The nutritionist prescribed a simple and effective weight loss scheme. The result is pleasing!

Here comes autumn. With the onset of cold weather, our body will begin to require heavy carbohydrates, most often in the form of buns to warm up. Therefore, you need to properly approach your diet to always feel a sense of satiety, but at the same time lose weight and maintain yourself in good shape.





Today's edition. "Site" He will tell you the best possible feed-inThis is supported by all nutritionists. Weight loss will work without harm to health, while the feeling of hunger will not haunt you.
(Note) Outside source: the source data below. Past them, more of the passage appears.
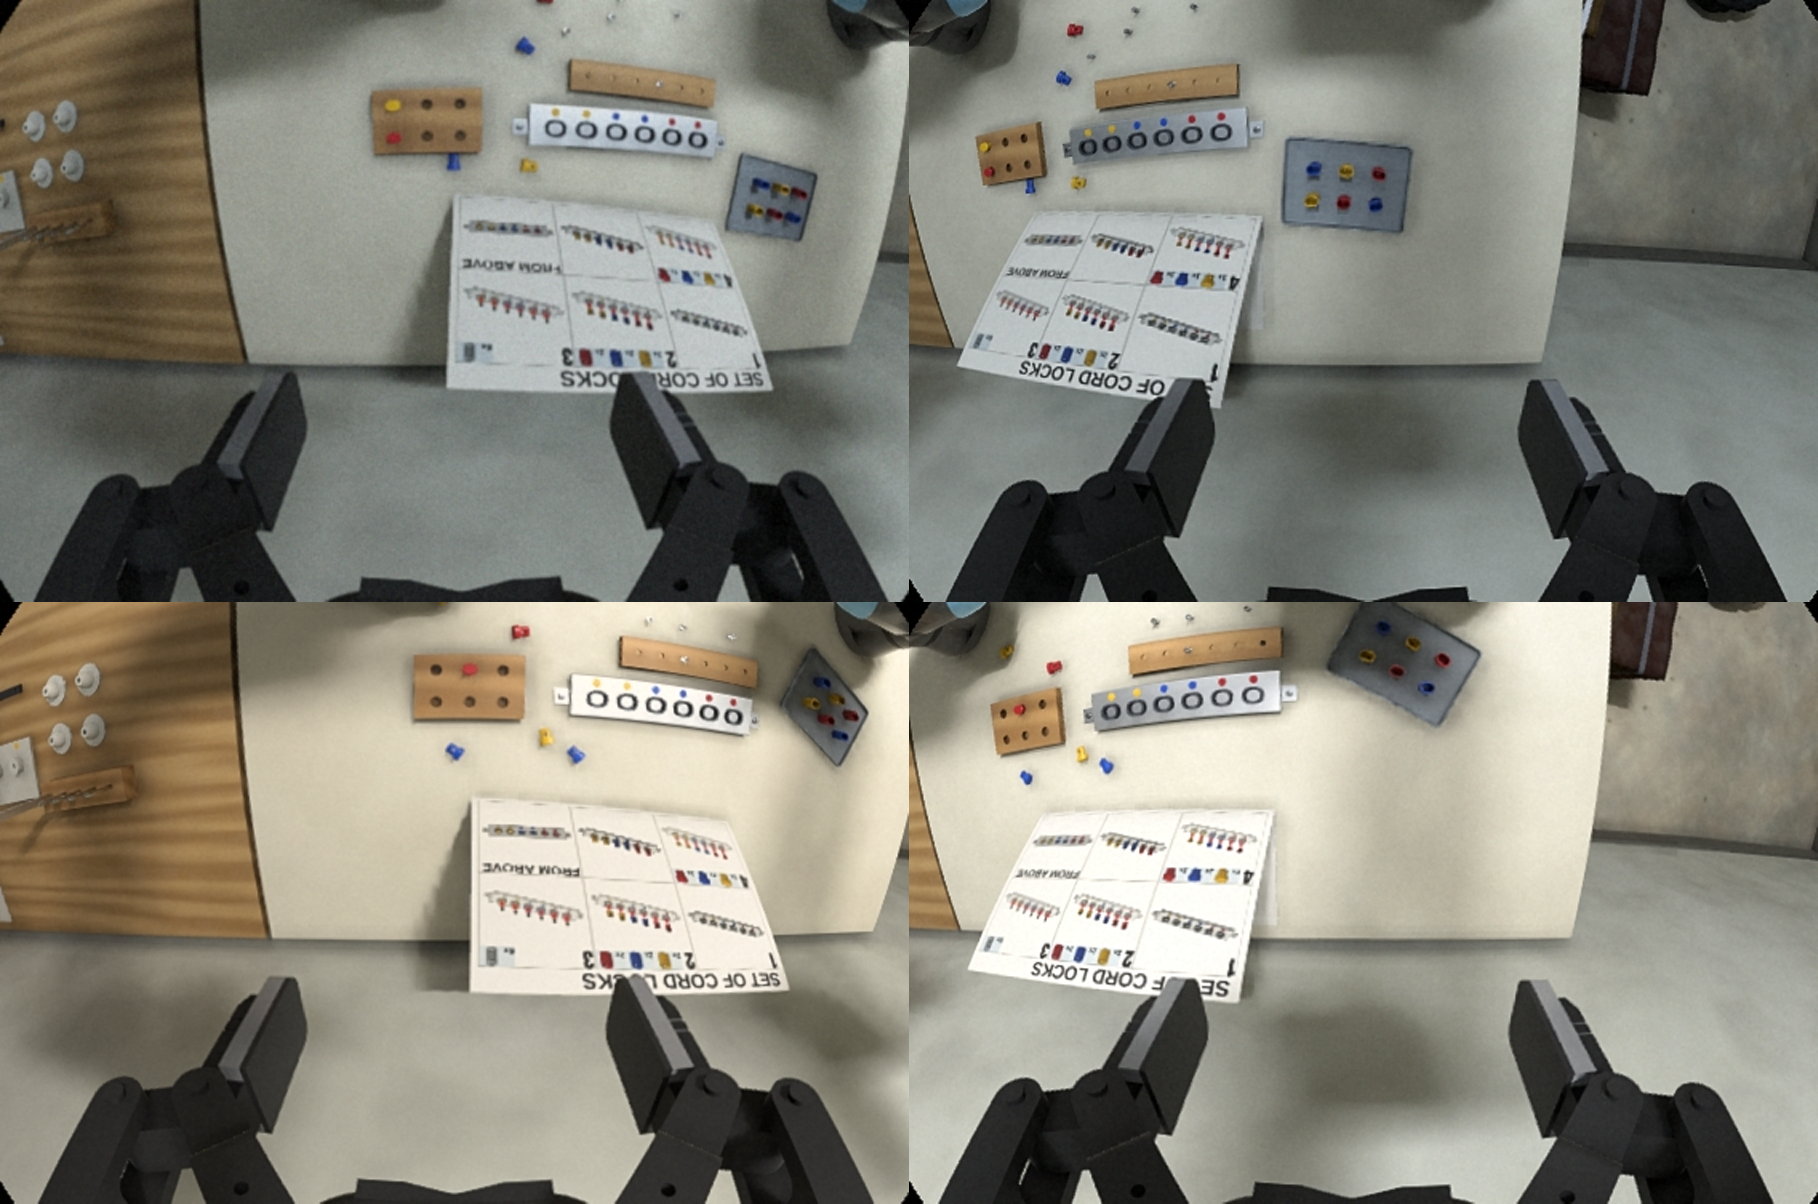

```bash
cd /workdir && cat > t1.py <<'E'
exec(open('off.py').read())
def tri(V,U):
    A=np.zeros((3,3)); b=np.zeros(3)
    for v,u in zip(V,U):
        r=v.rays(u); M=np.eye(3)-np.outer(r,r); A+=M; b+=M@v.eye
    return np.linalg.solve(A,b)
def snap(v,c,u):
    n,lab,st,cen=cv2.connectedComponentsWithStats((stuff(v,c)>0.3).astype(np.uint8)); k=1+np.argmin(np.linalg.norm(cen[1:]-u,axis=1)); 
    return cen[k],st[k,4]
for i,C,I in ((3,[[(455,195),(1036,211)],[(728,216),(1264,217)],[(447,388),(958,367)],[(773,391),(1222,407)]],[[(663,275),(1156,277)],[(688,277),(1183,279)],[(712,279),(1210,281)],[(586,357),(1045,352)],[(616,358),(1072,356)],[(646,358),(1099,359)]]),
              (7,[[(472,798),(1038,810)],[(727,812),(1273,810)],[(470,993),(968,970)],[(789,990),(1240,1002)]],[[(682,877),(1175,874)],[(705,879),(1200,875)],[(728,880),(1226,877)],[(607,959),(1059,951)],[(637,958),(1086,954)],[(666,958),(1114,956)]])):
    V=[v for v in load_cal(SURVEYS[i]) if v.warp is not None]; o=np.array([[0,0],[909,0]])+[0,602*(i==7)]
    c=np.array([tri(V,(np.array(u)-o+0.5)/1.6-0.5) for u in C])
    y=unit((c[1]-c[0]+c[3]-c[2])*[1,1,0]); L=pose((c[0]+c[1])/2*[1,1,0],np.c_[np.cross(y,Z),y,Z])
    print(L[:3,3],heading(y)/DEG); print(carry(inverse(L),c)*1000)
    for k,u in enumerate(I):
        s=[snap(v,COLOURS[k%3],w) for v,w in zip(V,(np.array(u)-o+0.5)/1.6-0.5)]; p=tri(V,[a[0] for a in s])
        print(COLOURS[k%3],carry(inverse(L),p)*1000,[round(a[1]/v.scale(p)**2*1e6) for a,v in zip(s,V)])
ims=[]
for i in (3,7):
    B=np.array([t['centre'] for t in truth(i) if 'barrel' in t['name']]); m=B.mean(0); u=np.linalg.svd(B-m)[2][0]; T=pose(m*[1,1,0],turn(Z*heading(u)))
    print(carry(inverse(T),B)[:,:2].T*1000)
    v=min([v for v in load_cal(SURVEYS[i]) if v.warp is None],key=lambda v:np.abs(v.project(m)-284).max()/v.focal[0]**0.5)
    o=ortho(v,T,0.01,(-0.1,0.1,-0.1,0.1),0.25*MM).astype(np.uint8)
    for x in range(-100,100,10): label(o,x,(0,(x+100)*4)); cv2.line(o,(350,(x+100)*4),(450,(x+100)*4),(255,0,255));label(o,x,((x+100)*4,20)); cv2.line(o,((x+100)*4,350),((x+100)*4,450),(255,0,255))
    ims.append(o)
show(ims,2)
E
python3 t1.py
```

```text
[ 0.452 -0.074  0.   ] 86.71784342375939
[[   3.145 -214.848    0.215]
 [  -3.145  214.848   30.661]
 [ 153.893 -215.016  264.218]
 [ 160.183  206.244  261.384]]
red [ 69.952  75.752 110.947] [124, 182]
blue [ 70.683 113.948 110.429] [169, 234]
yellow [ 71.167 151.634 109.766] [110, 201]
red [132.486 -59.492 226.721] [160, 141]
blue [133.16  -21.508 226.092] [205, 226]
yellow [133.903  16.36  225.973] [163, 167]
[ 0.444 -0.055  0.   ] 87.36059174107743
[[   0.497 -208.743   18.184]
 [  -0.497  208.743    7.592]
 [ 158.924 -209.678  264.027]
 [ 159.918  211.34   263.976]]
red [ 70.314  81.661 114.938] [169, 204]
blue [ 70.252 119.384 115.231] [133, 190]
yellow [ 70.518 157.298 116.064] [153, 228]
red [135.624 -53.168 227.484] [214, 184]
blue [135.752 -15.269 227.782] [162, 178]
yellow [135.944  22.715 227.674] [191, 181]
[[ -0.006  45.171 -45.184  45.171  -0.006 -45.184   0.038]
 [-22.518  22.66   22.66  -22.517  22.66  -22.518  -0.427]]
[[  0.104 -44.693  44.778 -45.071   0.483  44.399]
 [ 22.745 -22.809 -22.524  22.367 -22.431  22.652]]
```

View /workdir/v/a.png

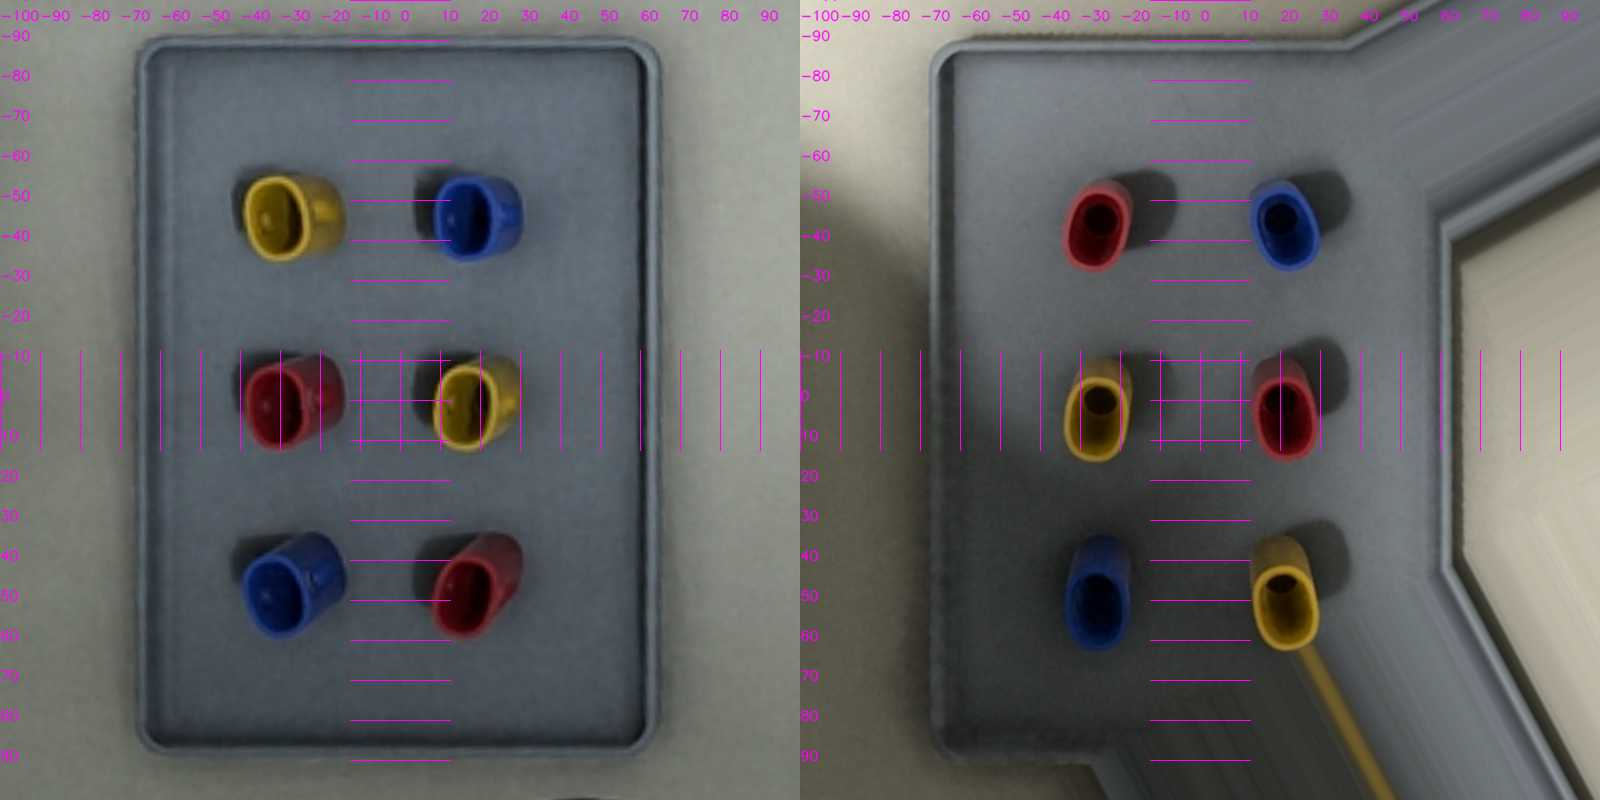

And so, it all begins simply: wake up and drink a glass of water. If there are no stomach problems, you can add lemon. Now let's get to the ration.

  1. Breakfast (8-9 a.m.)
    Boil oatmeal on the water, add crushed walnuts (3 pieces), a pinch of cinnamon, a tablespoon of honey and some lemon juice. Stir everything well and have a good appetite. Such breakfast It will not take long, but it will perfectly saturate and help maintain nails and hair in good condition. It's important.After breakfast, do not drink water for 1 hour and do not eat for 2 hours.



  2. Snack (10-11am)
    20 minutes before snacking, drink a glass of water. You can eat a green apple or drink a glass of yogurt or yogurt. Do not drink water for 1 hour, and do not eat food for 2 hours.



  3. Lunch (12-13 days)
    20 minutes before meals, drink a glass of water. For lunch you can afford complex carbohydrates. You can treat yourself to a serving of hard wheat pasta in tomato sauce or buckwheat in soy sauce, or wild rice with poultry meat, grilled vegetables, or cream soup. Anyway, pick your own taste. Only salting the dish is not recommended. Do not eat or drink after eating for 2 hours.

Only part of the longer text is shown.